LAMPUNG — Konsentrasi pengungsi terbesar berada di dua kecamatan yang menjadi episentrum terdampak. Data Posko Tanggap Darurat Penanggulangan Bencana setempat mencatat 12.635 orang mengungsi di Sambi Rampas dan 11.582 orang di Lamba Leda Utara, atau mencakup lebih dari 80 persen total pengungsi. Mayoritas warga di kedua wilayah ini tidak menempati tenda terpusat, melainkan mendirikan posko mandiri di tanah lapang atau halaman rumah yang masih berdiri.
Sebaran pengungsi lainnya tersebar di Borong (1.743 orang), Lamba Leda (1.215 orang), Lamba Leda Selatan (1.080 orang), dan Elar (685 orang). Kecamatan dengan jumlah pengungsi terkecil tercatat di Elar Selatan dengan 25 orang.
Dari total 683 korban jiwa yang terdampak langsung, 239 orang mengalami luka berat dan 404 orang luka ringan. Kelompok rentan menjadi perhatian khusus petugas: sebanyak 459 ibu hamil kini berada di berbagai posko, dengan jumlah terbanyak di Sambi Rampas (124 orang) dan Borong (51 orang). Mereka membutuhkan layanan pemeriksaan kandungan serta fasilitas persalinan darurat yang memadai.
Kerusakan infrastruktur tidak hanya melanda rumah tinggal. Sekolah, puskesmas, jembatan, irigasi, hingga jaringan air bersih dan sanitasi hancur. Lamba Leda Utara dan Lamba Leda Selatan tercatat sebagai wilayah dengan kerusakan terparah. Puluhan ruas jalan penghubung antarkecamatan terputus, menghambat distribusi logistik ke lokasi pengungsian yang sulit dijangkau.

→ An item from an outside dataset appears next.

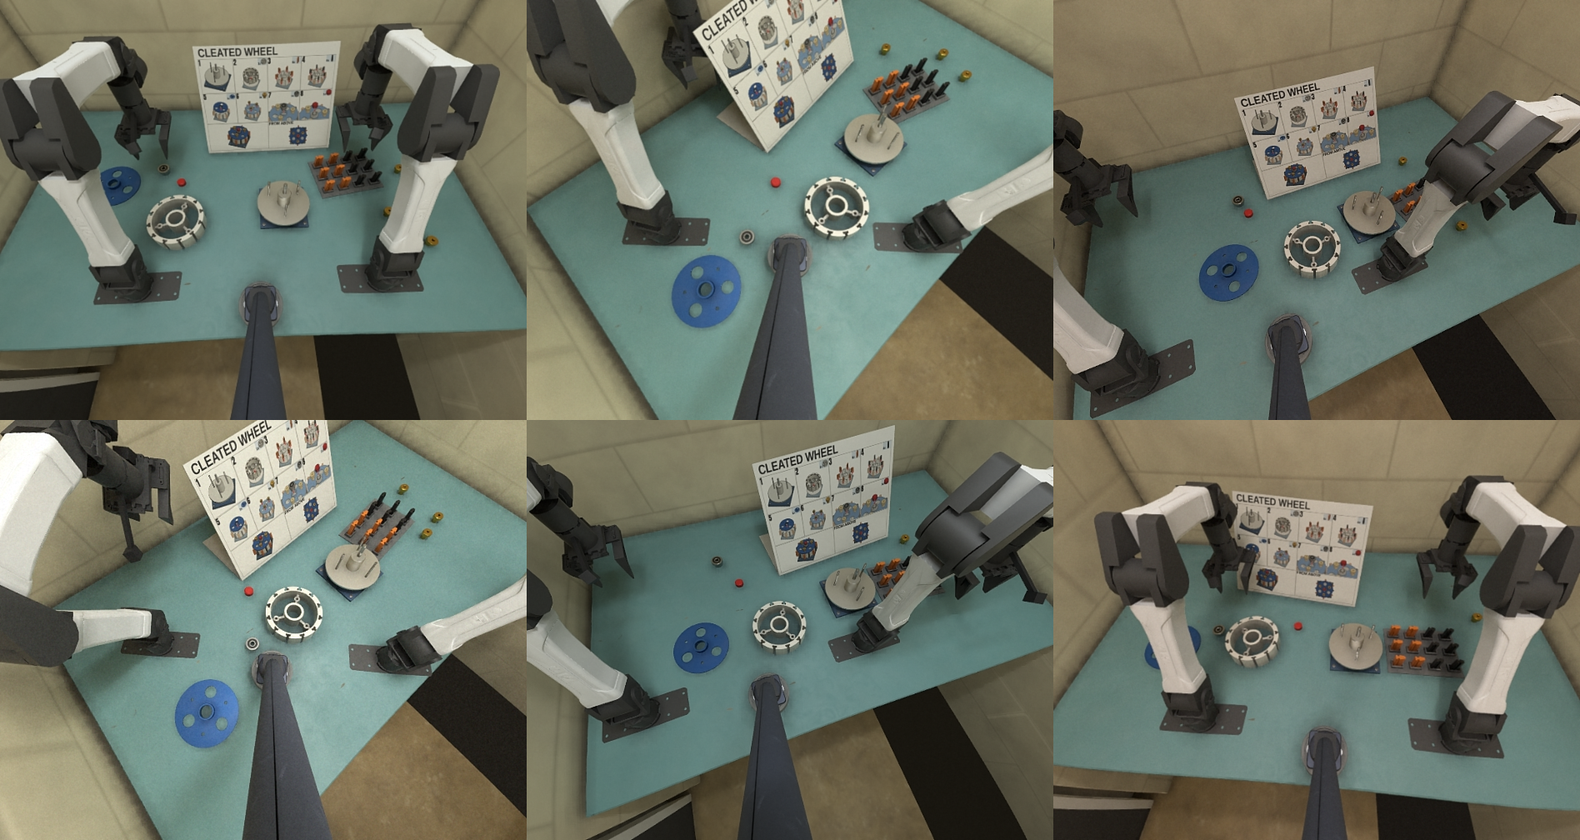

Kepala Bagian Protokol dan Komunikasi Pimpinan Daerah (Prokopim) Manggarai Timur, Jeany Wajong, mengakui keterbatasan akses menjadi kendala terbesar di lapangan. Pemerintah daerah bersama TNI, Polri, tim SAR, dan relawan saat ini memprioritaskan pembukaan jalur logistik serta pendirian tenda darurat.
"Angka-angka ini bukan sekadar data, ini warga kita yang kehilangan rumah, keluarga, dan tempat berlindung. Fokus utama kami saat ini adalah memastikan tenda darurat, makanan, pelayanan medis, dan pemulihan jalur transportasi segera terjangkau di setiap titik pengungsian," ujar Jeany kepada CNNIndonesia.com, Kamis (2/9).
Ia menambahkan, pembaruan data akan dilakukan secara transparan dan berkala. Hal ini dimaksudkan agar masyarakat luas dapat memantau perkembangan penanganan bencana serta memastikan bantuan tepat sasaran, terutama bagi warga di kecamatan terpencil yang belum tersentuh logistik sejak hari pertama gempa.